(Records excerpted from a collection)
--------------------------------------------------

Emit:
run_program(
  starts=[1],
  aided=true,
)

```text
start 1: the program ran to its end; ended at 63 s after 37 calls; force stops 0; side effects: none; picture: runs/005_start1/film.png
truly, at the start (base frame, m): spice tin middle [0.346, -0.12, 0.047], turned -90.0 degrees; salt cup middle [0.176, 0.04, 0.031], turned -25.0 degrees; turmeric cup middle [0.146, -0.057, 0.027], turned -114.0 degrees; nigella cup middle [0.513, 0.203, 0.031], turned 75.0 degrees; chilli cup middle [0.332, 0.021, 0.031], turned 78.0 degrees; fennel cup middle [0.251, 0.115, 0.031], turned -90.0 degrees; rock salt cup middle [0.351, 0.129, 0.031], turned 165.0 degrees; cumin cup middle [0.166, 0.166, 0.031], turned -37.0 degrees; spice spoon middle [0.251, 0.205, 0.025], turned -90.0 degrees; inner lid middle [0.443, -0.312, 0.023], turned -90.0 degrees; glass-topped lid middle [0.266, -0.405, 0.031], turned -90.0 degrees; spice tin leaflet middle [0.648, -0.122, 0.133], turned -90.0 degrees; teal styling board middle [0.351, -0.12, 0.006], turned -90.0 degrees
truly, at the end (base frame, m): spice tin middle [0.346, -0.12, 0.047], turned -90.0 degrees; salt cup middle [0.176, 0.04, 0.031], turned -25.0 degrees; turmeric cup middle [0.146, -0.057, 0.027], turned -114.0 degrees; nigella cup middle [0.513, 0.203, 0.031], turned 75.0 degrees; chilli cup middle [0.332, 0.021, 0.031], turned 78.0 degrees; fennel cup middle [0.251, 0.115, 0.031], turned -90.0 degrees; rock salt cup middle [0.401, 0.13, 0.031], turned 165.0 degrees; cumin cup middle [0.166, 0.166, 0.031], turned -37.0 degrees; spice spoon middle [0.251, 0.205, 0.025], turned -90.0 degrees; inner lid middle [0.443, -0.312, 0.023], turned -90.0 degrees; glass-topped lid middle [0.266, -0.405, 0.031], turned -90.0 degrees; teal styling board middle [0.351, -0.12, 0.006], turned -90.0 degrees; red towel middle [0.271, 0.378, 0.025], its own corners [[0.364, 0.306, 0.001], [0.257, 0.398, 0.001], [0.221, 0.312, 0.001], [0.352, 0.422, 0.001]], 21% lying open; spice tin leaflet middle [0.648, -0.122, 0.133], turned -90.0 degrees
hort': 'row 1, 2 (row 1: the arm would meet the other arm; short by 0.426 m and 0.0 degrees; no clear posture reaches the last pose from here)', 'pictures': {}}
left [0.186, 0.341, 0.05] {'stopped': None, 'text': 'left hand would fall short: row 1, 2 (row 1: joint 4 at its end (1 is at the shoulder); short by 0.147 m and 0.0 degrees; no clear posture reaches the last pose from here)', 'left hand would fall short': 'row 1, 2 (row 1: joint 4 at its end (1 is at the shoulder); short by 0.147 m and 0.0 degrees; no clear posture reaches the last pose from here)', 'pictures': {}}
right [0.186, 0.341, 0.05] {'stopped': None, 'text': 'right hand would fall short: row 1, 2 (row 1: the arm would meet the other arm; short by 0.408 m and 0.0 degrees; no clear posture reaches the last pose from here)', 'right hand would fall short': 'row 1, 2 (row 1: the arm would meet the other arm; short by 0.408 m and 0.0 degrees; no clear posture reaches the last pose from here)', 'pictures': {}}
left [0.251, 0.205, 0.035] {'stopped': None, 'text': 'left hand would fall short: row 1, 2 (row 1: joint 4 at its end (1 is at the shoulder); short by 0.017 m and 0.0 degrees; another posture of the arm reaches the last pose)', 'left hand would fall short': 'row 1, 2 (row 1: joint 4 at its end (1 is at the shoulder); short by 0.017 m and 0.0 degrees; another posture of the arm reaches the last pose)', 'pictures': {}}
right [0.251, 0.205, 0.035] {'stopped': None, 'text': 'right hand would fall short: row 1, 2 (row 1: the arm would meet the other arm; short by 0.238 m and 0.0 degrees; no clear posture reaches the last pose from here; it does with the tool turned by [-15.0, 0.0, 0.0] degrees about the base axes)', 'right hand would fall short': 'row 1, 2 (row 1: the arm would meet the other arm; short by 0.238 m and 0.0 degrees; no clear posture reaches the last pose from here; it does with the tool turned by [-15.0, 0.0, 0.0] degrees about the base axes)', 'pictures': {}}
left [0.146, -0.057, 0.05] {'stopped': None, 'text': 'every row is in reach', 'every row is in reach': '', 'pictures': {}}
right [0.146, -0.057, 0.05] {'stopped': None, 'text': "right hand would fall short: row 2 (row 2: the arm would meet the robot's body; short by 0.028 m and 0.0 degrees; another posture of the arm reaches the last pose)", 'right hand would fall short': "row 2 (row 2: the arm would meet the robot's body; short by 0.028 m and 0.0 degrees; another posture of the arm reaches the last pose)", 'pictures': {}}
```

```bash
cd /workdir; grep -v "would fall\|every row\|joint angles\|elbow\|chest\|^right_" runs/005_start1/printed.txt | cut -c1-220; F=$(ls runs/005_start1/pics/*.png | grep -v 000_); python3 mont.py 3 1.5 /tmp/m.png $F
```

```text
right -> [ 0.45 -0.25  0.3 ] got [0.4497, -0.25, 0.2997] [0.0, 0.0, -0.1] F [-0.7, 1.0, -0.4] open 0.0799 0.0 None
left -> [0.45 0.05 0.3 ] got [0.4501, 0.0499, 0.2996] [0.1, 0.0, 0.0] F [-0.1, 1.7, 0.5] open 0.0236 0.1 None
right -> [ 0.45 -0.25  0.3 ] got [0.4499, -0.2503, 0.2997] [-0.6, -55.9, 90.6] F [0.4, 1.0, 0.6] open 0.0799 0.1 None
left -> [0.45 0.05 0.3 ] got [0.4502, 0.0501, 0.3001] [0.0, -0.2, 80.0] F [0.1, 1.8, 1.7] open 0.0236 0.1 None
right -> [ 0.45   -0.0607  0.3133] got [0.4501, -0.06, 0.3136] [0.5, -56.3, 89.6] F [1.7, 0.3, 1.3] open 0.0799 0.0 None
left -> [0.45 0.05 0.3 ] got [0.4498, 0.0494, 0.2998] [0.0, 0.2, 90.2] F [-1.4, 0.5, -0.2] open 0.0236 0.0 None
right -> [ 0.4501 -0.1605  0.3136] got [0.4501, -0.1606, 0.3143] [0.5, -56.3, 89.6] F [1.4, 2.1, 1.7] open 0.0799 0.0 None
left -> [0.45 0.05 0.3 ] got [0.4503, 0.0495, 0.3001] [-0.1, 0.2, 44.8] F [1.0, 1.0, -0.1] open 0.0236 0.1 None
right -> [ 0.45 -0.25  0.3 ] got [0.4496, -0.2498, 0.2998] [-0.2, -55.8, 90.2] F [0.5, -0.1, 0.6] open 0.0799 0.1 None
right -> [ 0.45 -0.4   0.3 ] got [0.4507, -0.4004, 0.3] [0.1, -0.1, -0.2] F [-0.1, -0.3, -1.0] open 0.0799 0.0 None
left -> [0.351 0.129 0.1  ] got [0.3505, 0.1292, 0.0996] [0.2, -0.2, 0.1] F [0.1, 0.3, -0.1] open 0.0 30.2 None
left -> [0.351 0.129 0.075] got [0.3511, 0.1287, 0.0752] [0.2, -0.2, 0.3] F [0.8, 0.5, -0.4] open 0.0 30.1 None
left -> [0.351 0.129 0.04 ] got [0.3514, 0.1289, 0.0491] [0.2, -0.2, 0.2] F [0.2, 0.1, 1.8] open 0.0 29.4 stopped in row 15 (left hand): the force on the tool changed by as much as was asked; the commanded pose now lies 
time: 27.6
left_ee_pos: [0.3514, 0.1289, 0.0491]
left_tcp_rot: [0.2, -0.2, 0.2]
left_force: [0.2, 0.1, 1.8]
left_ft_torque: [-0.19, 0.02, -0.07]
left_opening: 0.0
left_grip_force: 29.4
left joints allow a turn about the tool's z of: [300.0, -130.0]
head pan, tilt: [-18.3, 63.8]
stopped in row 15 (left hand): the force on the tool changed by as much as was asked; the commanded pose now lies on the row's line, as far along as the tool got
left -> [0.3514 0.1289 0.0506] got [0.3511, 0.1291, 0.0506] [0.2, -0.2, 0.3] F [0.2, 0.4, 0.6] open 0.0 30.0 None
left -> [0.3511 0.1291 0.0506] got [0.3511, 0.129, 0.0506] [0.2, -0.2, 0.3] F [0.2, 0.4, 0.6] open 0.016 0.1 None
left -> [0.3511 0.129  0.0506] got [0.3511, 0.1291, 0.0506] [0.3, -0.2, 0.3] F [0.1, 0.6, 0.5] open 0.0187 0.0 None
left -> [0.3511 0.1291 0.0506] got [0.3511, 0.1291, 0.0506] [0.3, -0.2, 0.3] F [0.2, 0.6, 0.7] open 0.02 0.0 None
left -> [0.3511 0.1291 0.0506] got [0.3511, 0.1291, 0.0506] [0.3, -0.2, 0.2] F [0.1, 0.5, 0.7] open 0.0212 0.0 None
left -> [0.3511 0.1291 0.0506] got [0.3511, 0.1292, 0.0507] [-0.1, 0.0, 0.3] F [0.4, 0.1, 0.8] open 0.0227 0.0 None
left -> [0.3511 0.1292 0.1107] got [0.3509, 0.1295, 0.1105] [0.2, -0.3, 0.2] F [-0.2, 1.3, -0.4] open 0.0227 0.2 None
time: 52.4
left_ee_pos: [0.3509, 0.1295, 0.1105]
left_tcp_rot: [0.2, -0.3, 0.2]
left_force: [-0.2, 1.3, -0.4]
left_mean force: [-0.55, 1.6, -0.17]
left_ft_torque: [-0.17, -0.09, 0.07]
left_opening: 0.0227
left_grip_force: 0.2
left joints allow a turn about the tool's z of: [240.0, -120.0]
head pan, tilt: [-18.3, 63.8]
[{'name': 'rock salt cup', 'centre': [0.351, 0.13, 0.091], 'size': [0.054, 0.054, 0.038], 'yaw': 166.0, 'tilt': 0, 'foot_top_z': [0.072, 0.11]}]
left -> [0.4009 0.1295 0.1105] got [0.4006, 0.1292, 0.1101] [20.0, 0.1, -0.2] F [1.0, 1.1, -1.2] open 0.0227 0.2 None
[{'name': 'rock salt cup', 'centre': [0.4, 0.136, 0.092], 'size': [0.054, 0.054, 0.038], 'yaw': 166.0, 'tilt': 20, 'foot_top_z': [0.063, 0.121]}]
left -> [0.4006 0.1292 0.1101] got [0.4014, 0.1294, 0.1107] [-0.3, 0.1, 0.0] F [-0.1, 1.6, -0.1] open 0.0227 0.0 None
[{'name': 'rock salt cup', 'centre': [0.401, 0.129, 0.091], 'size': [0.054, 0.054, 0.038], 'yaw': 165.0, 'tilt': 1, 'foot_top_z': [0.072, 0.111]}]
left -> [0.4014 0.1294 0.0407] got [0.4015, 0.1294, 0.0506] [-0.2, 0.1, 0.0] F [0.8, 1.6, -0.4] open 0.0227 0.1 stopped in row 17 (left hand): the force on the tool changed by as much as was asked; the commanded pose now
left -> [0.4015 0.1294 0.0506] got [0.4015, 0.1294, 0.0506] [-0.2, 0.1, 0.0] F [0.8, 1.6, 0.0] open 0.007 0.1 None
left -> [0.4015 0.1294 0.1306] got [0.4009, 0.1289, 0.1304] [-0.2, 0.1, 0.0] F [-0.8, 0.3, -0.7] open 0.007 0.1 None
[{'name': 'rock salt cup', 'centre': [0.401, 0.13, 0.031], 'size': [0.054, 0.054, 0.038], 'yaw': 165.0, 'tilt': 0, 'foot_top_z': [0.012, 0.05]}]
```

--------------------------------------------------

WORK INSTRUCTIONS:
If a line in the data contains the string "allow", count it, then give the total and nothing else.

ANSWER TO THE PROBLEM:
2